In a medium saucepan, combine 8 oz. French greeen lentils (check for debris first and rinse thoroughly) with 2 C. coconut milk, 2 C. water, and a bay leaf. Liquid should cover lentils completely. Bring to boil and then reduce to simmer and let cook for about 10 minutes or until tender but not mushy. Drain, remove bay leaf, and set aside
Meanwhile, in a medium sauté pan, heat about 1 T. olive oil. Add about 1/8 C. chopped onion and cook until tender and translucent. Add 1 clove chopped garlic and let cook 30 seconds.

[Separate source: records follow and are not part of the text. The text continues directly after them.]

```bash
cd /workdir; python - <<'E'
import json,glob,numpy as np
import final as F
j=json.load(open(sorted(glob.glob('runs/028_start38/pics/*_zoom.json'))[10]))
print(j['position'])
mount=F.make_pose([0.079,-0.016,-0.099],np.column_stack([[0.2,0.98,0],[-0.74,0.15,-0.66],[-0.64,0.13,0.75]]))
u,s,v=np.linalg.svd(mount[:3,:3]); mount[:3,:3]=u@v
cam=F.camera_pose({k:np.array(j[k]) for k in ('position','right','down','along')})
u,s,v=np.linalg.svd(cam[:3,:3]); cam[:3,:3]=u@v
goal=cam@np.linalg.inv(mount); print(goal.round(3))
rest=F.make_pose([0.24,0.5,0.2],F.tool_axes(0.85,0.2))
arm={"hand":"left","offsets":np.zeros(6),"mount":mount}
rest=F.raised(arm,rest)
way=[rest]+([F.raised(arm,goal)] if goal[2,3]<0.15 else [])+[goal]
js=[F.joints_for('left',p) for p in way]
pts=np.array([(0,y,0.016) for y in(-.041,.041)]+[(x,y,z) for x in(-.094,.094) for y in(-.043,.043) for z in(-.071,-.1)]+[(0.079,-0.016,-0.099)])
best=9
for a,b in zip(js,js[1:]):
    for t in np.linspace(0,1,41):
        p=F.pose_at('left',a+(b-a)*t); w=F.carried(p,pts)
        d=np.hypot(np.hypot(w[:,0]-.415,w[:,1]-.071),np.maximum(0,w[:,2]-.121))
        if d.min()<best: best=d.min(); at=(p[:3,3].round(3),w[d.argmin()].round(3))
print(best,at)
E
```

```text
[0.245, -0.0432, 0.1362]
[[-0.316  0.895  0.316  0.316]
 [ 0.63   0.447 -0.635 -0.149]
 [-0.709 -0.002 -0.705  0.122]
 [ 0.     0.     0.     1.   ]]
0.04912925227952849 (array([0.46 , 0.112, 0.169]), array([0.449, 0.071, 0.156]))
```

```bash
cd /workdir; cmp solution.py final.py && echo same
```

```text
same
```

Add 1 diced zucchini and sauté 2-3 minutes tossing ocassionally until just tender. Season with salt and pepper and remove from pan and set aside (Try to get everything out of the pan). Add 2 T. Butter and 3 mint leaves to the same pan and cook over medium-low heat until butter foams and turns light hazelnut in color. Be careful not to burn. Remove mint leaves and add cooked lentils and zucchini back to pan. Taste and season with salt and pepper. Add a few shavings of lemon zest (about 1/4 lemon) and additional chopped mint. Stir and taste.
Serve with big chucks of feta cheese and slices of cornbread, if desired, for a delicious sweet and salty combination.